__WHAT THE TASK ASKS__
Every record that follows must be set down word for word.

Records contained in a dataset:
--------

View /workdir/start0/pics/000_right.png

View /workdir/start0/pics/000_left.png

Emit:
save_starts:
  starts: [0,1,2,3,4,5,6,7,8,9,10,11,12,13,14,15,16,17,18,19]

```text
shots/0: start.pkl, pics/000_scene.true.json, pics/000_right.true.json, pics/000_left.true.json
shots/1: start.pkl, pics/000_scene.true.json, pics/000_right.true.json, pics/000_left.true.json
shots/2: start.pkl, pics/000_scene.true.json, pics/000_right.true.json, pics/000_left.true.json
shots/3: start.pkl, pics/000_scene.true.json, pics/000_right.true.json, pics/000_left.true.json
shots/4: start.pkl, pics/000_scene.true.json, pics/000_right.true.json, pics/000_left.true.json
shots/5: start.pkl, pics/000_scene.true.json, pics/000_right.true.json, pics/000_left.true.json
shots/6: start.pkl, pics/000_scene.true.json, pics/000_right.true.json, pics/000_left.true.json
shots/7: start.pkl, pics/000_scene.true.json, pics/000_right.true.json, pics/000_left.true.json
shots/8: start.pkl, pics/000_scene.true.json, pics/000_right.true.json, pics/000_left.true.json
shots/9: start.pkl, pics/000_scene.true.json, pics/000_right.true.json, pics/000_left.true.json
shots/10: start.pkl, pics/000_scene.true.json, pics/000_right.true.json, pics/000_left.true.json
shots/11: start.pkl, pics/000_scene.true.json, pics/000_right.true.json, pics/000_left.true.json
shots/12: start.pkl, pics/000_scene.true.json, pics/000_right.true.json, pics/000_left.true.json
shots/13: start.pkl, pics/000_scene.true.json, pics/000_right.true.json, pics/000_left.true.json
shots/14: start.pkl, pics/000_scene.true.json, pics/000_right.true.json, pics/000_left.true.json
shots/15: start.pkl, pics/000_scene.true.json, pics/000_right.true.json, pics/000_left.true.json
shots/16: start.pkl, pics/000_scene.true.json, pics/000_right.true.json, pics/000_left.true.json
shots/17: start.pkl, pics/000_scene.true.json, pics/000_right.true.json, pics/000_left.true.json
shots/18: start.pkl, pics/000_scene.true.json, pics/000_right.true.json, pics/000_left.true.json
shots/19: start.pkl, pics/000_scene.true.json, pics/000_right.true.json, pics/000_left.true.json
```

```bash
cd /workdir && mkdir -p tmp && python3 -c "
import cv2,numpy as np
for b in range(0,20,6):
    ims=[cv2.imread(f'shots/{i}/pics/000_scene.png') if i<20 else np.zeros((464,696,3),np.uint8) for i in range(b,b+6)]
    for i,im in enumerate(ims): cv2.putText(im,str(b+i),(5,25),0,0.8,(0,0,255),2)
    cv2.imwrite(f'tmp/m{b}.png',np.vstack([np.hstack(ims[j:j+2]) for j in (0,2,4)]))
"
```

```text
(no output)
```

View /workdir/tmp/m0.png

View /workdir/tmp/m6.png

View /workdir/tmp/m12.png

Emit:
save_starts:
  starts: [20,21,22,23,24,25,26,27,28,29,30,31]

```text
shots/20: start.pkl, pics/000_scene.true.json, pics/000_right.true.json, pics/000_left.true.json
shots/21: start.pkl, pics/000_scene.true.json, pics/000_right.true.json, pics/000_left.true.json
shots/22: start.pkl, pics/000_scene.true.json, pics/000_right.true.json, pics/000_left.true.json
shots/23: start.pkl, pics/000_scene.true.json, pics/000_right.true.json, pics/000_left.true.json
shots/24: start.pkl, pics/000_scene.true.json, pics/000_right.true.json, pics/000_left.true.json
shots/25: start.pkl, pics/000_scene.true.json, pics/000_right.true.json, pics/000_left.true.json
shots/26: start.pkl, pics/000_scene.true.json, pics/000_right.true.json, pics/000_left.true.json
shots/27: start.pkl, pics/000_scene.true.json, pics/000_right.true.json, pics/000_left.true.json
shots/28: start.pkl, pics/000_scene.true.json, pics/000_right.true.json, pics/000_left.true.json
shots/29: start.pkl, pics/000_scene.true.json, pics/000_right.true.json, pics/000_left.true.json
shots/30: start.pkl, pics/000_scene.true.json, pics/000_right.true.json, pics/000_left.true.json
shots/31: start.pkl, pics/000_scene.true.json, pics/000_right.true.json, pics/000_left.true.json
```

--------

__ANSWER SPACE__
View /workdir/start0/pics/000_right.png

View /workdir/start0/pics/000_left.png

Emit:
save_starts:
  starts: [0,1,2,3,4,5,6,7,8,9,10,11,12,13,14,15,16,17,18,19]

```text
shots/0: start.pkl, pics/000_scene.true.json, pics/000_right.true.json, pics/000_left.true.json
shots/1: start.pkl, pics/000_scene.true.json, pics/000_right.true.json, pics/000_left.true.json
shots/2: start.pkl, pics/000_scene.true.json, pics/000_right.true.json, pics/000_left.true.json
shots/3: start.pkl, pics/000_scene.true.json, pics/000_right.true.json, pics/000_left.true.json
shots/4: start.pkl, pics/000_scene.true.json, pics/000_right.true.json, pics/000_left.true.json
shots/5: start.pkl, pics/000_scene.true.json, pics/000_right.true.json, pics/000_left.true.json
shots/6: start.pkl, pics/000_scene.true.json, pics/000_right.true.json, pics/000_left.true.json
shots/7: start.pkl, pics/000_scene.true.json, pics/000_right.true.json, pics/000_left.true.json
shots/8: start.pkl, pics/000_scene.true.json, pics/000_right.true.json, pics/000_left.true.json
shots/9: start.pkl, pics/000_scene.true.json, pics/000_right.true.json, pics/000_left.true.json
shots/10: start.pkl, pics/000_scene.true.json, pics/000_right.true.json, pics/000_left.true.json
shots/11: start.pkl, pics/000_scene.true.json, pics/000_right.true.json, pics/000_left.true.json
shots/12: start.pkl, pics/000_scene.true.json, pics/000_right.true.json, pics/000_left.true.json
shots/13: start.pkl, pics/000_scene.true.json, pics/000_right.true.json, pics/000_left.true.json
shots/14: start.pkl, pics/000_scene.true.json, pics/000_right.true.json, pics/000_left.true.json
shots/15: start.pkl, pics/000_scene.true.json, pics/000_right.true.json, pics/000_left.true.json
shots/16: start.pkl, pics/000_scene.true.json, pics/000_right.true.json, pics/000_left.true.json
shots/17: start.pkl, pics/000_scene.true.json, pics/000_right.true.json, pics/000_left.true.json
shots/18: start.pkl, pics/000_scene.true.json, pics/000_right.true.json, pics/000_left.true.json
shots/19: start.pkl, pics/000_scene.true.json, pics/000_right.true.json, pics/000_left.true.json
```

```bash
cd /workdir && mkdir -p tmp && python3 -c "
import cv2,numpy as np
for b in range(0,20,6):
    ims=[cv2.imread(f'shots/{i}/pics/000_scene.png') if i<20 else np.zeros((464,696,3),np.uint8) for i in range(b,b+6)]
    for i,im in enumerate(ims): cv2.putText(im,str(b+i),(5,25),0,0.8,(0,0,255),2)
    cv2.imwrite(f'tmp/m{b}.png',np.vstack([np.hstack(ims[j:j+2]) for j in (0,2,4)]))
"
```

```text
(no output)
```

View /workdir/tmp/m0.png

View /workdir/tmp/m6.png

View /workdir/tmp/m12.png

Emit:
save_starts:
  starts: [20,21,22,23,24,25,26,27,28,29,30,31]

```text
shots/20: start.pkl, pics/000_scene.true.json, pics/000_right.true.json, pics/000_left.true.json
shots/21: start.pkl, pics/000_scene.true.json, pics/000_right.true.json, pics/000_left.true.json
shots/22: start.pkl, pics/000_scene.true.json, pics/000_right.true.json, pics/000_left.true.json
shots/23: start.pkl, pics/000_scene.true.json, pics/000_right.true.json, pics/000_left.true.json
shots/24: start.pkl, pics/000_scene.true.json, pics/000_right.true.json, pics/000_left.true.json
shots/25: start.pkl, pics/000_scene.true.json, pics/000_right.true.json, pics/000_left.true.json
shots/26: start.pkl, pics/000_scene.true.json, pics/000_right.true.json, pics/000_left.true.json
shots/27: start.pkl, pics/000_scene.true.json, pics/000_right.true.json, pics/000_left.true.json
shots/28: start.pkl, pics/000_scene.true.json, pics/000_right.true.json, pics/000_left.true.json
shots/29: start.pkl, pics/000_scene.true.json, pics/000_right.true.json, pics/000_left.true.json
shots/30: start.pkl, pics/000_scene.true.json, pics/000_right.true.json, pics/000_left.true.json
shots/31: start.pkl, pics/000_scene.true.json, pics/000_right.true.json, pics/000_left.true.json
```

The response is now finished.